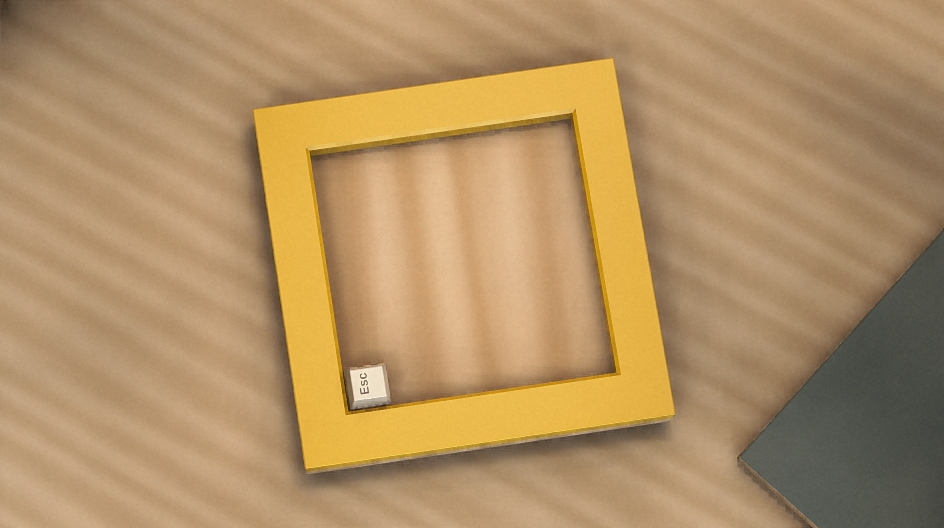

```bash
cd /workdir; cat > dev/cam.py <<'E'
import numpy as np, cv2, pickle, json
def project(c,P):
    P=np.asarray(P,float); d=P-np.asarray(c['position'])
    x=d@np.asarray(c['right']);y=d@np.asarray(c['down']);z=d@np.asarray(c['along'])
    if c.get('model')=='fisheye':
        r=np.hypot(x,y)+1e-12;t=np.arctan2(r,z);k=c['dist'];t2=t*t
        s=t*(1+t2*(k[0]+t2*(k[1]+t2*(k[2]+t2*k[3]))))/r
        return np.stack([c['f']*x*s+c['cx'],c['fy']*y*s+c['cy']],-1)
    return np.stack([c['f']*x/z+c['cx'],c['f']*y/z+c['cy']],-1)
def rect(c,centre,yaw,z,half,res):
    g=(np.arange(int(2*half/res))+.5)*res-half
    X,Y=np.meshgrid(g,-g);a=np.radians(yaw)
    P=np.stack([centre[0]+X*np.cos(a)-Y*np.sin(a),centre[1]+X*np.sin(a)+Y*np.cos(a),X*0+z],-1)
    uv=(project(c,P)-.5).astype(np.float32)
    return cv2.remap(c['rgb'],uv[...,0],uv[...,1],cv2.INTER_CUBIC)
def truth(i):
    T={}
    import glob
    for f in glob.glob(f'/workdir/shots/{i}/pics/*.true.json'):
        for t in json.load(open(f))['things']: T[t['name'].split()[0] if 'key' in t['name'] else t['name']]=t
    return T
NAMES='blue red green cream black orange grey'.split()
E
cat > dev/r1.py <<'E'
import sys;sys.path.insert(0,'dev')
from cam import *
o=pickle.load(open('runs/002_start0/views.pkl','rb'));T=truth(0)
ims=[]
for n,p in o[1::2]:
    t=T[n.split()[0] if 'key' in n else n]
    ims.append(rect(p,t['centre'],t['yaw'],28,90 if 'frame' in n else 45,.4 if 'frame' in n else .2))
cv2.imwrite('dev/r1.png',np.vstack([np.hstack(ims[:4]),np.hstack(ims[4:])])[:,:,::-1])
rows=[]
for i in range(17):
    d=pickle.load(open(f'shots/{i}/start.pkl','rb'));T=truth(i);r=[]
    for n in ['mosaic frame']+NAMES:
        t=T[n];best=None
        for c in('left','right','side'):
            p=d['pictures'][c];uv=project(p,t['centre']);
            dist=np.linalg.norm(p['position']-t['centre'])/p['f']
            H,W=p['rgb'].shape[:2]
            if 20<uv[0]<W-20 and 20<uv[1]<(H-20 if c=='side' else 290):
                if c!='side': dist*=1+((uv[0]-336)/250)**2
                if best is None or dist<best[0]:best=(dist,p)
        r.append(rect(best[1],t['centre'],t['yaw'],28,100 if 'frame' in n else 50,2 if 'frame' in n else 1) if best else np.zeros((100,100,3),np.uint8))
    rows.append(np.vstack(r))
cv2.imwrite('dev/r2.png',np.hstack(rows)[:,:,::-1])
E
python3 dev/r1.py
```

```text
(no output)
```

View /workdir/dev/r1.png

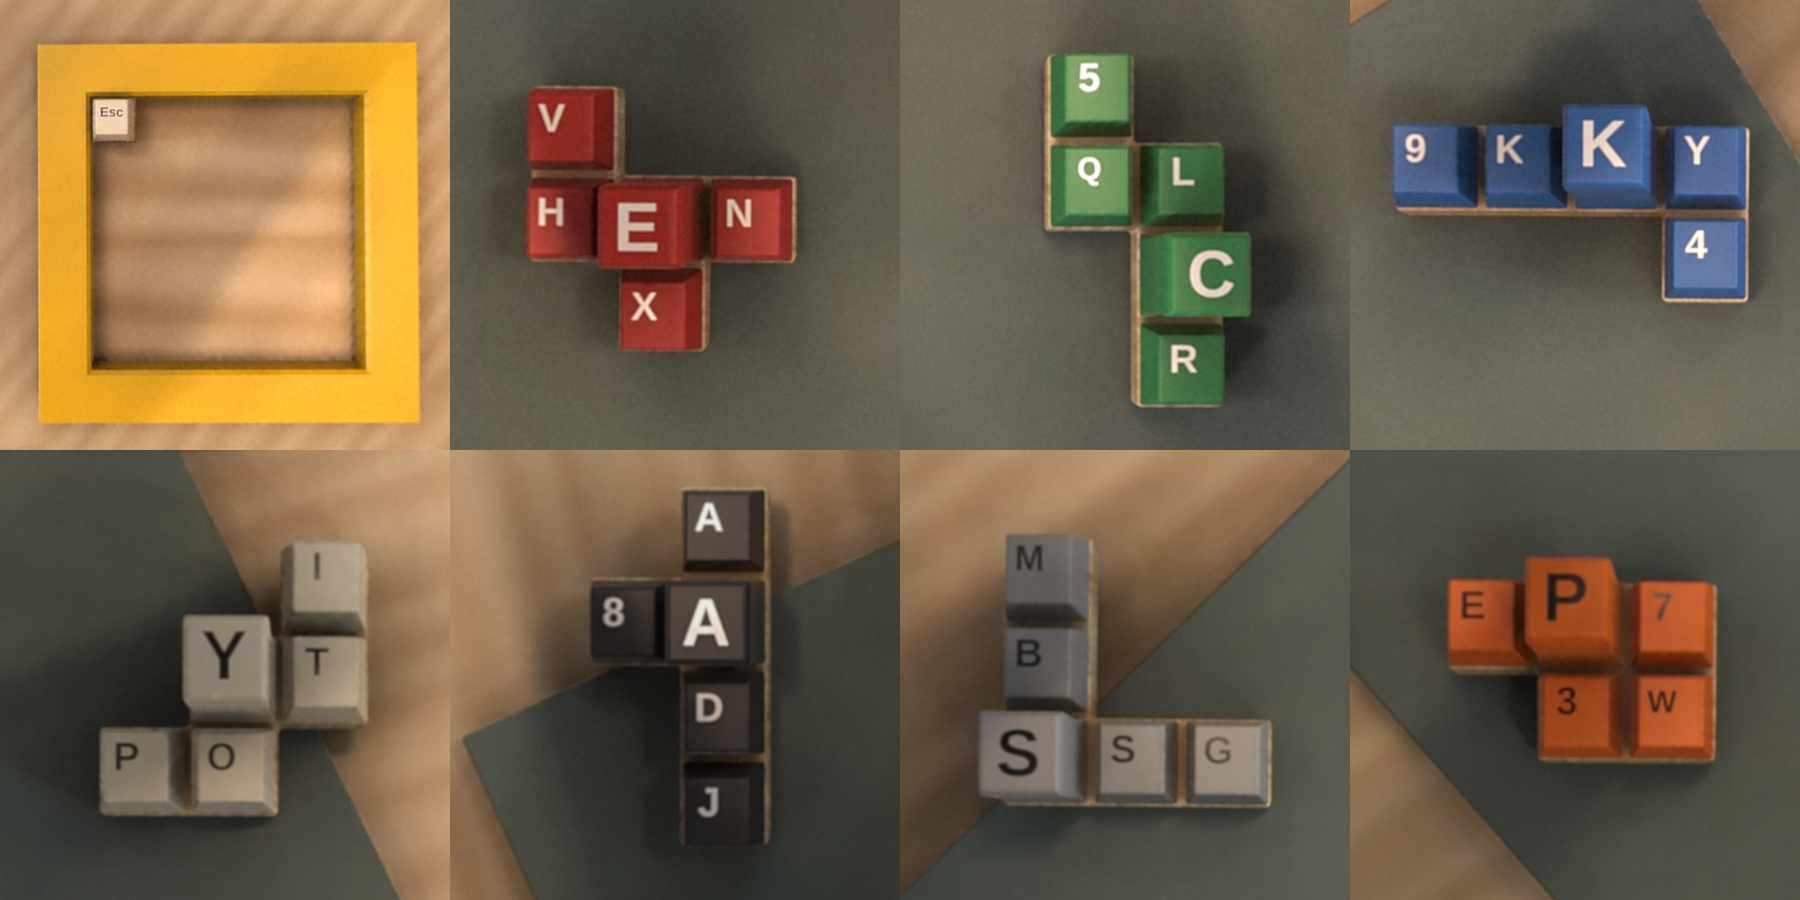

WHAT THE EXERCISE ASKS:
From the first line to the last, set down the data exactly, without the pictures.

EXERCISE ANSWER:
```bash
cd /workdir; cat > dev/cam.py <<'E'
import numpy as np, cv2, pickle, json
def project(c,P):
    P=np.asarray(P,float); d=P-np.asarray(c['position'])
    x=d@np.asarray(c['right']);y=d@np.asarray(c['down']);z=d@np.asarray(c['along'])
    if c.get('model')=='fisheye':
        r=np.hypot(x,y)+1e-12;t=np.arctan2(r,z);k=c['dist'];t2=t*t
        s=t*(1+t2*(k[0]+t2*(k[1]+t2*(k[2]+t2*k[3]))))/r
        return np.stack([c['f']*x*s+c['cx'],c['fy']*y*s+c['cy']],-1)
    return np.stack([c['f']*x/z+c['cx'],c['f']*y/z+c['cy']],-1)
def rect(c,centre,yaw,z,half,res):
    g=(np.arange(int(2*half/res))+.5)*res-half
    X,Y=np.meshgrid(g,-g);a=np.radians(yaw)
    P=np.stack([centre[0]+X*np.cos(a)-Y*np.sin(a),centre[1]+X*np.sin(a)+Y*np.cos(a),X*0+z],-1)
    uv=(project(c,P)-.5).astype(np.float32)
    return cv2.remap(c['rgb'],uv[...,0],uv[...,1],cv2.INTER_CUBIC)
def truth(i):
    T={}
    import glob
    for f in glob.glob(f'/workdir/shots/{i}/pics/*.true.json'):
        for t in json.load(open(f))['things']: T[t['name'].split()[0] if 'key' in t['name'] else t['name']]=t
    return T
NAMES='blue red green cream black orange grey'.split()
E
cat > dev/r1.py <<'E'
import sys;sys.path.insert(0,'dev')
from cam import *
o=pickle.load(open('runs/002_start0/views.pkl','rb'));T=truth(0)
ims=[]
for n,p in o[1::2]:
    t=T[n.split()[0] if 'key' in n else n]
    ims.append(rect(p,t['centre'],t['yaw'],28,90 if 'frame' in n else 45,.4 if 'frame' in n else .2))
cv2.imwrite('dev/r1.png',np.vstack([np.hstack(ims[:4]),np.hstack(ims[4:])])[:,:,::-1])
rows=[]
for i in range(17):
    d=pickle.load(open(f'shots/{i}/start.pkl','rb'));T=truth(i);r=[]
    for n in ['mosaic frame']+NAMES:
        t=T[n];best=None
        for c in('left','right','side'):
            p=d['pictures'][c];uv=project(p,t['centre']);
            dist=np.linalg.norm(p['position']-t['centre'])/p['f']
            H,W=p['rgb'].shape[:2]
            if 20<uv[0]<W-20 and 20<uv[1]<(H-20 if c=='side' else 290):
                if c!='side': dist*=1+((uv[0]-336)/250)**2
                if best is None or dist<best[0]:best=(dist,p)
        r.append(rect(best[1],t['centre'],t['yaw'],28,100 if 'frame' in n else 50,2 if 'frame' in n else 1) if best else np.zeros((100,100,3),np.uint8))
    rows.append(np.vstack(r))
cv2.imwrite('dev/r2.png',np.hstack(rows)[:,:,::-1])
E
python3 dev/r1.py
```

```text
(no output)
```

View /workdir/dev/r1.png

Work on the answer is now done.